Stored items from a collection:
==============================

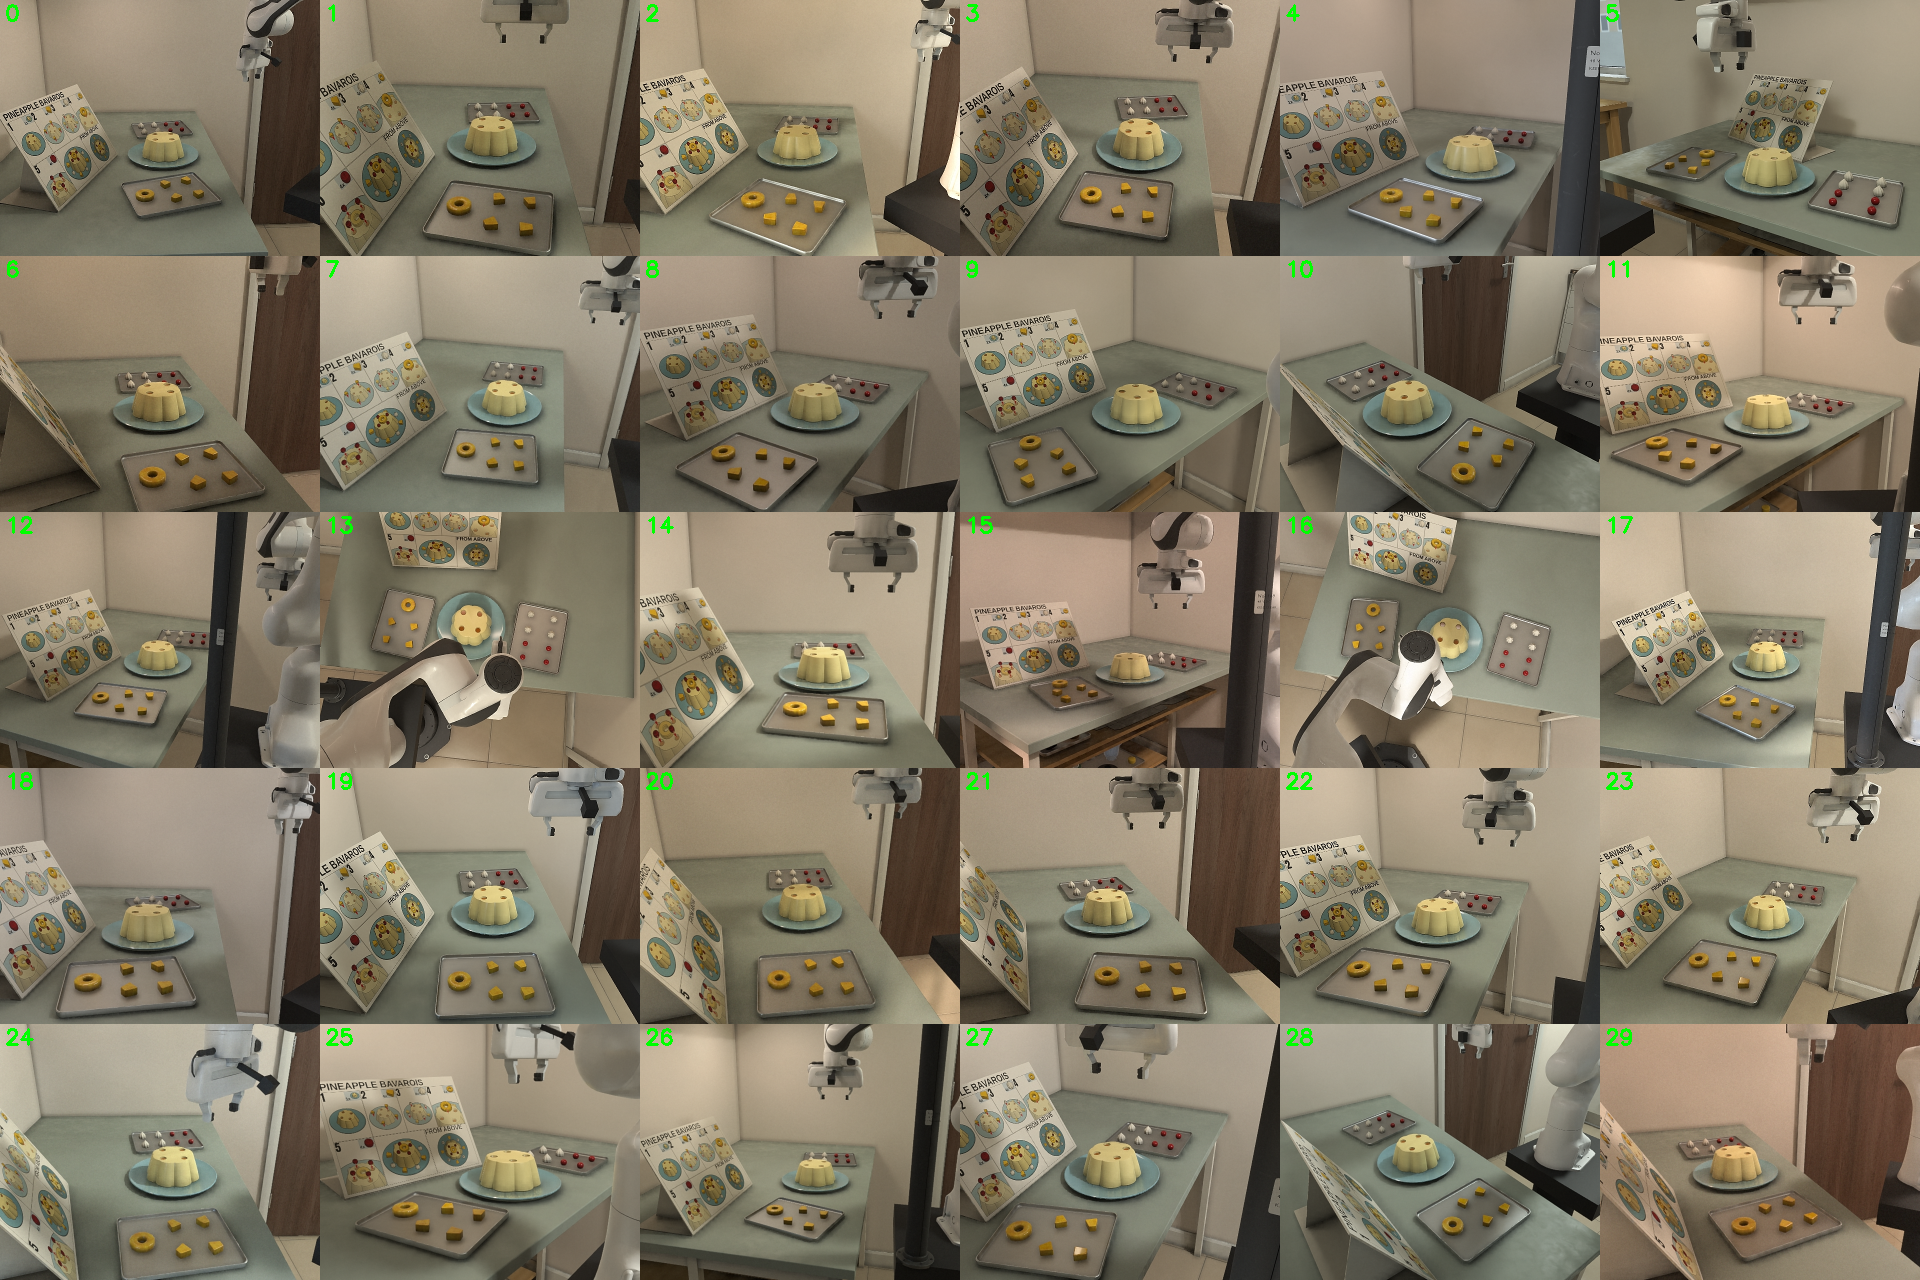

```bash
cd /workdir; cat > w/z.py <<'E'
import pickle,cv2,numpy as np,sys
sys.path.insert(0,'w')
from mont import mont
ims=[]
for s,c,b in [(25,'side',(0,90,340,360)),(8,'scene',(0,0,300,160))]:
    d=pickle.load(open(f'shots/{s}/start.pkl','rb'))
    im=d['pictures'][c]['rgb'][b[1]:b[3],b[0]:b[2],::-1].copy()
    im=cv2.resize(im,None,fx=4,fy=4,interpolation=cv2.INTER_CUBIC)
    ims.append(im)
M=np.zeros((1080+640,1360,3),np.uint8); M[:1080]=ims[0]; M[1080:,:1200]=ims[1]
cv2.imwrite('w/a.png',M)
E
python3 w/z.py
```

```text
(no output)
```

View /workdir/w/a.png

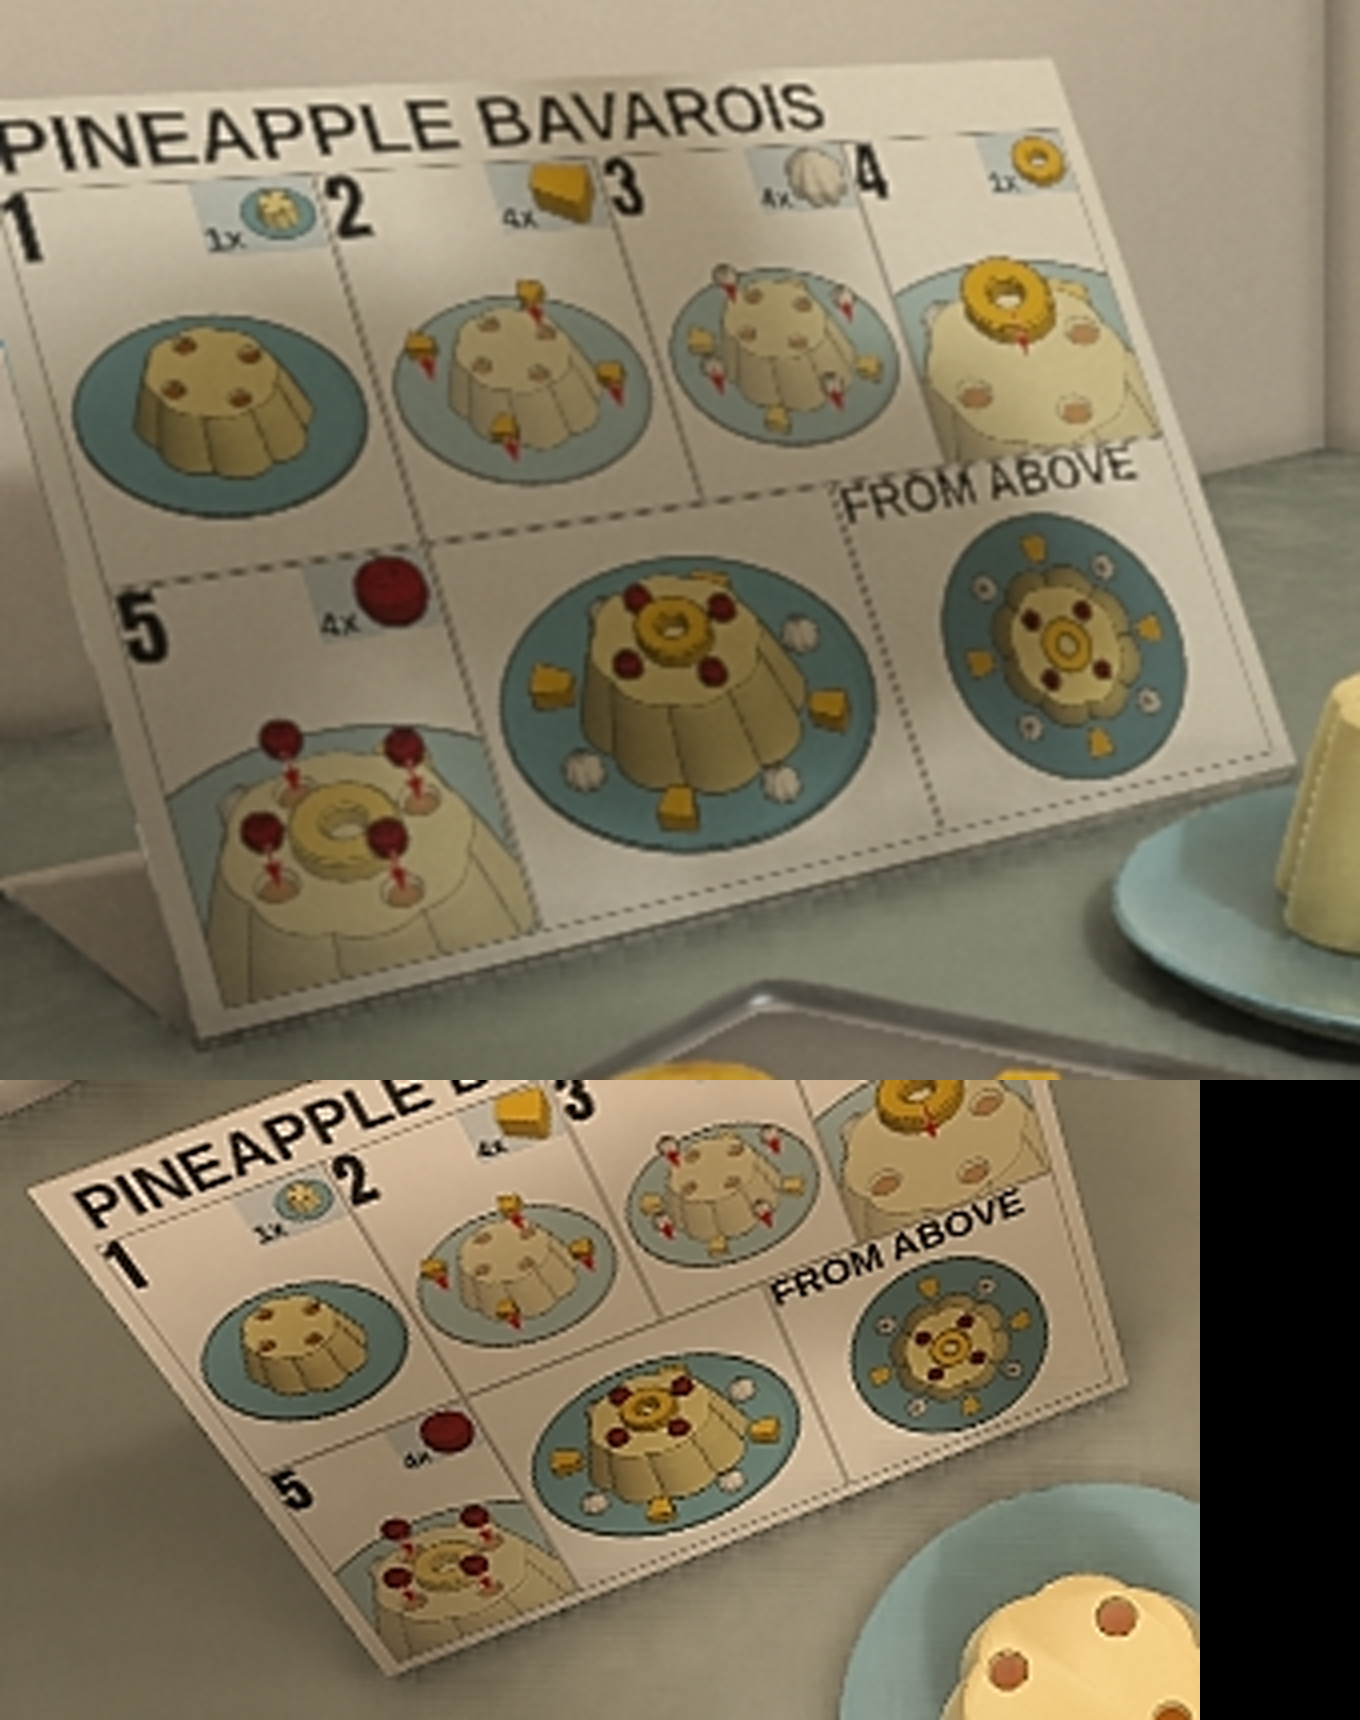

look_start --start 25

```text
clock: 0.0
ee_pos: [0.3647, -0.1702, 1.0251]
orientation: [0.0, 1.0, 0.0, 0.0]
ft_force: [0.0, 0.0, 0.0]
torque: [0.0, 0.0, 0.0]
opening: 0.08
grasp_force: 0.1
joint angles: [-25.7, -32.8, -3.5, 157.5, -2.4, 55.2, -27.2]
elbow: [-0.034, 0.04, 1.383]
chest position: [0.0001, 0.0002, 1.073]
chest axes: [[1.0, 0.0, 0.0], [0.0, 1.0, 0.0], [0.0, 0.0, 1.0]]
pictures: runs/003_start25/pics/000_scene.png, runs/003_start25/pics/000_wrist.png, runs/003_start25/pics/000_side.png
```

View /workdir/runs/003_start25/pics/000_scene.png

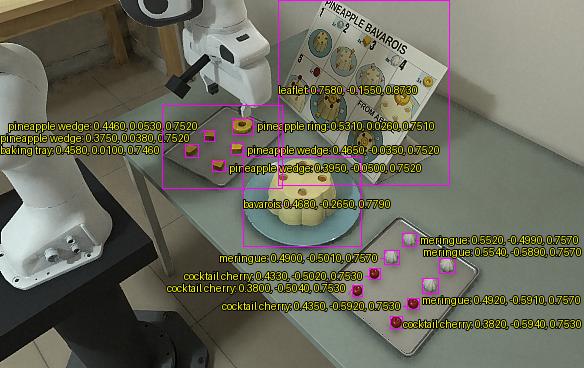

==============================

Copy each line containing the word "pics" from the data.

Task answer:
pictures: runs/003_start25/pics/000_scene.png, runs/003_start25/pics/000_wrist.png, runs/003_start25/pics/000_side.png
View /workdir/runs/003_start25/pics/000_scene.png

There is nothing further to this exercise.